Color is attributed to forces acting on dust

This schematic view shows the outer rings of Saturn (top) and Uranus.

This schematic view shows the outer rings of Saturn (top) and Uranus.
Credit and Larger Version

April 6, 2006

The outermost ring of the planet Uranus turns out to have a bright blue color, according to a report in the April 7 issue of the journal Science. That makes it only the second blue ring to be found in the solar system. The first circles the planet Saturn.

Perhaps not coincidentally, both blue rings are associated with small moons. Astronomers suspect the rings owe their blue color to subtle forces acting on dust in the rings that allow smaller particles to survive while larger ones are recaptured by a moon.

"The outer ring of Saturn is blue and has [the moon] Enceledus right smack at its brightest spot, and Uranus is strikingly similar, with its blue ring right on top of [the moon] Mab's orbit," says Imke de Pater, who is an astronomer at the University of California, Berkeley, and a co-author of the Science paper. "The blue color says that this ring is predominantly submicron-sized material, much smaller than the material in most other rings, which appear red."

De Pater and her co-authors believe the similarity between the outer rings implies an in kind explanation for their blue color. Many other scientists have ascribed Saturn's blue ring to the small dust, gas and ice particles spewed into Encedadus' orbit by newly discovered plumes on that moon's surface. But that is unlikely to be the case with Mab, a small, dead, rocky ball, about 15 miles across-one-twentieth the diameter of Enceladus.

"We know now that there is at least one way to make a blue ring that doesn't involve plumes, because Mab is surely too small to be internally active," says Mark Showalter of the SETI Institute in Mountain View, Calif., another co-author of the Science paper. He and astronomer Jack Lissauer of NASA Ames Research Center in Mountain View, Calif., discovered Mab in Hubble Space Telescope images in 2003.

Funding for this research came from the National Science Foundation, NASA and the Department of Energy.
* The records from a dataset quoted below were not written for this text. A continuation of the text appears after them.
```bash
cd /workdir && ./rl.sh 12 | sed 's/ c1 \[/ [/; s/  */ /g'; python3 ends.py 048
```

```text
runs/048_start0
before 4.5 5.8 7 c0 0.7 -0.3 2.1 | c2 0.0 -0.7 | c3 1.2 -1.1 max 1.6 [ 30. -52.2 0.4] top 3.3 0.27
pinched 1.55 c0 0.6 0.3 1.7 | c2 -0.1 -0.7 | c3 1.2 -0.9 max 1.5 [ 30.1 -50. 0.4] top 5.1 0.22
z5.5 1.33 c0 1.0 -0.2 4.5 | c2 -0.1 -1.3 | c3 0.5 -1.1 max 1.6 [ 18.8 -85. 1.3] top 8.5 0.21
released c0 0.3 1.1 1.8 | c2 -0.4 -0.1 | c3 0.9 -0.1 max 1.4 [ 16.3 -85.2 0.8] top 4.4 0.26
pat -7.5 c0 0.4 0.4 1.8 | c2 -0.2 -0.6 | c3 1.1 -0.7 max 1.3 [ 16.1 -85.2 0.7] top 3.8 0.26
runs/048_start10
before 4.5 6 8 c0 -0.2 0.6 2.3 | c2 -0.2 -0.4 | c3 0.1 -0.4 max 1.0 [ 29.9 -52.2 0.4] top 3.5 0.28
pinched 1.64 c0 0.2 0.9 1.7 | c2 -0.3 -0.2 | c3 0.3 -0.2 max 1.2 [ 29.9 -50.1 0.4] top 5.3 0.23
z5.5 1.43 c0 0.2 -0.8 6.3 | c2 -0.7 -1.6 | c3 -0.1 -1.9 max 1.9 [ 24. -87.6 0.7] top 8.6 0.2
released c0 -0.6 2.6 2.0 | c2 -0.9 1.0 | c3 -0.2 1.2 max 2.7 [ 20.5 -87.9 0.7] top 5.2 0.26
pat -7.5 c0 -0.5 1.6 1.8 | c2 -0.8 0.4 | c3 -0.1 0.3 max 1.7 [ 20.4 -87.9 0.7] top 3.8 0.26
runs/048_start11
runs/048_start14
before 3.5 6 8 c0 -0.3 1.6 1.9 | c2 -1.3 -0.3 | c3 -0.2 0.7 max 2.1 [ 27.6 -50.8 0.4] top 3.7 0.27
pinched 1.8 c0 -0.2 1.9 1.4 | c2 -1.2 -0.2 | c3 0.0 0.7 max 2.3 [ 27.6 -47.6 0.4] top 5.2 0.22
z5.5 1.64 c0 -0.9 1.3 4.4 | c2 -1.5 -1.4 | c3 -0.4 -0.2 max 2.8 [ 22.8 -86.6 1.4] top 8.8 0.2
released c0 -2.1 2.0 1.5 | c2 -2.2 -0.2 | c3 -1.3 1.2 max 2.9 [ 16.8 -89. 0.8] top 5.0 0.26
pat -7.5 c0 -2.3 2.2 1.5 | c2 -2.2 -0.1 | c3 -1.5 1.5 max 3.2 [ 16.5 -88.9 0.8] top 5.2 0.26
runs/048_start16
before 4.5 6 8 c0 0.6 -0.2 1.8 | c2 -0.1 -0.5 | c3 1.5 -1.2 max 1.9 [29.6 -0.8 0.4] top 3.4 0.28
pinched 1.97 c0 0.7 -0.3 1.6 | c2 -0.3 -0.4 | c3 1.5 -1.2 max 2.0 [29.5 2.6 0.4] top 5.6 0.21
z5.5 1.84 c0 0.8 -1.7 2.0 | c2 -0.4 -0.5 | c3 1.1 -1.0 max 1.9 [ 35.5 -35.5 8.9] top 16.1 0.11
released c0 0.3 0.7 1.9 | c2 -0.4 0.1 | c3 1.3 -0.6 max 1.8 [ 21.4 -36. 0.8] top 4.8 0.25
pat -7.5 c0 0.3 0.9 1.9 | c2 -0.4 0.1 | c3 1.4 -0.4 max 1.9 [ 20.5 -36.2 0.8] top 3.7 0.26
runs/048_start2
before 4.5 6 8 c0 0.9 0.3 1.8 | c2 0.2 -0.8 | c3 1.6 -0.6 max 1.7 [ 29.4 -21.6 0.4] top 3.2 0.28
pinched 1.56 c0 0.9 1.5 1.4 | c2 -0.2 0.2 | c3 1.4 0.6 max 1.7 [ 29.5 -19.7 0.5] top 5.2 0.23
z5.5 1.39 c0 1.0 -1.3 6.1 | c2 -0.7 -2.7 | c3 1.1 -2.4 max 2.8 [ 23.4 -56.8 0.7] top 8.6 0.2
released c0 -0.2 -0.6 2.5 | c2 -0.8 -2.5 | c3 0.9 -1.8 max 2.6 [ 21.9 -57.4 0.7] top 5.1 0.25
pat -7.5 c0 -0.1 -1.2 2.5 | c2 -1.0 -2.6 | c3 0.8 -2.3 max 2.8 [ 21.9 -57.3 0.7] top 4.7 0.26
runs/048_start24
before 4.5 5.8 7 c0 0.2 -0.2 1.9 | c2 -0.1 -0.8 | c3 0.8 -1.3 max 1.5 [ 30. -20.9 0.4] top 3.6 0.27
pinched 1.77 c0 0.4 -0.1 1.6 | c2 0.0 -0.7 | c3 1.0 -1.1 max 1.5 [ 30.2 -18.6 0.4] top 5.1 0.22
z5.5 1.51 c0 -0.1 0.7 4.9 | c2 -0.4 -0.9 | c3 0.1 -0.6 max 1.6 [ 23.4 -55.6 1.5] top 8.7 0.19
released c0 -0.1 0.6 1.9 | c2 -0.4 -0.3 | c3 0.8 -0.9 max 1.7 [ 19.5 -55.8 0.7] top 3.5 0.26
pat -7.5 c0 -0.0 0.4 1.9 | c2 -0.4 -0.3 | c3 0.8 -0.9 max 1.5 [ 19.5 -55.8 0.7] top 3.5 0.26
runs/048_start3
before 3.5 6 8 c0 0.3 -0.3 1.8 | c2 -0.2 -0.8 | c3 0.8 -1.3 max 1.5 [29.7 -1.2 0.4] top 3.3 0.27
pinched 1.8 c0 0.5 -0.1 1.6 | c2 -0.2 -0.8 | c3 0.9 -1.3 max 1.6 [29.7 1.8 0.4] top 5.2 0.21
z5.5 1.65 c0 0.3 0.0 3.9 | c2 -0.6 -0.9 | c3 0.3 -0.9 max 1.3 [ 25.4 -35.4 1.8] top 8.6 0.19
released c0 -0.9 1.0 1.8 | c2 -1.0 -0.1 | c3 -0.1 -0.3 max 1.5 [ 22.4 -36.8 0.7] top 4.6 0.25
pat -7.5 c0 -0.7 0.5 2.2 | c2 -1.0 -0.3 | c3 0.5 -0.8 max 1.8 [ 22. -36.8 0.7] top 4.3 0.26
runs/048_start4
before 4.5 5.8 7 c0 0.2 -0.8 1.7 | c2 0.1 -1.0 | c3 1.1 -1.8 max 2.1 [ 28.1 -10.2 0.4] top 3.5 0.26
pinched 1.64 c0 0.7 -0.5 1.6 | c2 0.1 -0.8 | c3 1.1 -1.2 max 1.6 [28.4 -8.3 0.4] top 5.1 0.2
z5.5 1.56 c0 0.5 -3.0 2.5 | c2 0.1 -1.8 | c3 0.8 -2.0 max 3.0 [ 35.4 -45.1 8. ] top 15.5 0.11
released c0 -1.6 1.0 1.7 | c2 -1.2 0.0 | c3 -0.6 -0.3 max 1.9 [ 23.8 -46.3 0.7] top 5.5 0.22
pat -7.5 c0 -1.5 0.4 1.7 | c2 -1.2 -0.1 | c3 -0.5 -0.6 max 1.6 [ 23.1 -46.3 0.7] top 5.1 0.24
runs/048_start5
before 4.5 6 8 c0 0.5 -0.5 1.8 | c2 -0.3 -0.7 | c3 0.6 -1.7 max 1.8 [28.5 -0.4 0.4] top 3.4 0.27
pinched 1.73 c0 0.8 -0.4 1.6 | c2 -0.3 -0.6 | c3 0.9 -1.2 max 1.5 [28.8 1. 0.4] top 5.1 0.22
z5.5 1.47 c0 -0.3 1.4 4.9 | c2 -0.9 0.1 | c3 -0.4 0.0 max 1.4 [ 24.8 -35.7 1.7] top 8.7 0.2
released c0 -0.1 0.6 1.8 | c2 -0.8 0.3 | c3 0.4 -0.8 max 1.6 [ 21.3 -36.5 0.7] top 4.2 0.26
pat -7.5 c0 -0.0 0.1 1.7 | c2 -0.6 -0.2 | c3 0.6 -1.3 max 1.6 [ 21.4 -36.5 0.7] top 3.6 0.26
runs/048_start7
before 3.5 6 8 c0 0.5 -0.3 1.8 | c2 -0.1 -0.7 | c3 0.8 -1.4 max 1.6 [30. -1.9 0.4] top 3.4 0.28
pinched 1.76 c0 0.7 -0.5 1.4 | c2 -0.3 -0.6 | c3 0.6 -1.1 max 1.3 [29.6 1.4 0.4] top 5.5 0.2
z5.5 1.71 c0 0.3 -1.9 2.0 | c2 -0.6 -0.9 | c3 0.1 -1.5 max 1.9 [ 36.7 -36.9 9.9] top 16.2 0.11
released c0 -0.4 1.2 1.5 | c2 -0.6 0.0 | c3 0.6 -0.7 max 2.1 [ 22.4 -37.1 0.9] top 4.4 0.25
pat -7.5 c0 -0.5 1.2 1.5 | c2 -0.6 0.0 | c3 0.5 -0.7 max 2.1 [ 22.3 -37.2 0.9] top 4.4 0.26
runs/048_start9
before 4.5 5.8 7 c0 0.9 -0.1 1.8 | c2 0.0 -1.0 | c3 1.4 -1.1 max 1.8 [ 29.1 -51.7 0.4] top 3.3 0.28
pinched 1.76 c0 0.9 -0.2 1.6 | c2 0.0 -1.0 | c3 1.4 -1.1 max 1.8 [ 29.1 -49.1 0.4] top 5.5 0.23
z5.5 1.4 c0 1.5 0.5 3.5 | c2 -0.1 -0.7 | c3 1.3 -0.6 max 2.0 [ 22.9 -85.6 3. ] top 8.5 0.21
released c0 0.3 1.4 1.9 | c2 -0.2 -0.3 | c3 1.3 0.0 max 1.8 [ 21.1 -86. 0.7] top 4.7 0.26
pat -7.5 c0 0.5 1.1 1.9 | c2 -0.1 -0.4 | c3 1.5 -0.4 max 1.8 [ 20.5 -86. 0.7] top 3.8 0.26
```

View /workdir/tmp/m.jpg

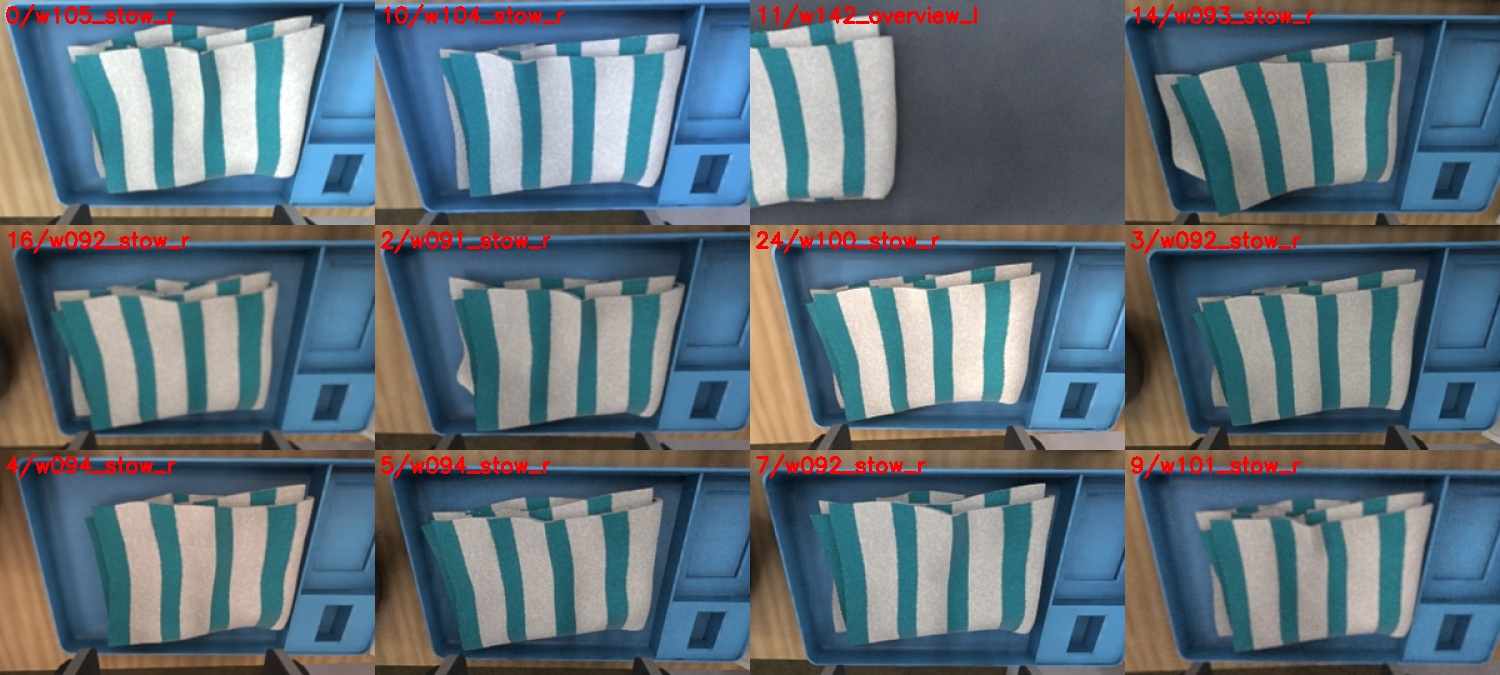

For more information, see the University of California, Berkeley, news release.

-NSF-

Media Contacts
M. Mitchell Waldrop, NSF (703) 292-7752 mwaldrop@nsf.gov
Robert Sanders, University of California, Berkeley (510) 643-6998 rsanders@berkeley.edu

Related Websites
Berkeley news release: http://www.berkeley.edu/news/media/releases/2006/04/06_bluering.shtml

The National Science Foundation (NSF) is an independent federal agency that supports fundamental research and education across all fields of science and engineering. In fiscal year (FY) 2009, its budget is $9.5 billion, which includes $3.0 billion provided through the American Recovery and Reinvestment Act. NSF funds reach all 50 states through grants to over 1,900 universities and institutions. Each year, NSF receives about 44,400 competitive requests for funding, and makes over 11,500 new funding awards. NSF also awards over $400 million in professional and service contracts yearly.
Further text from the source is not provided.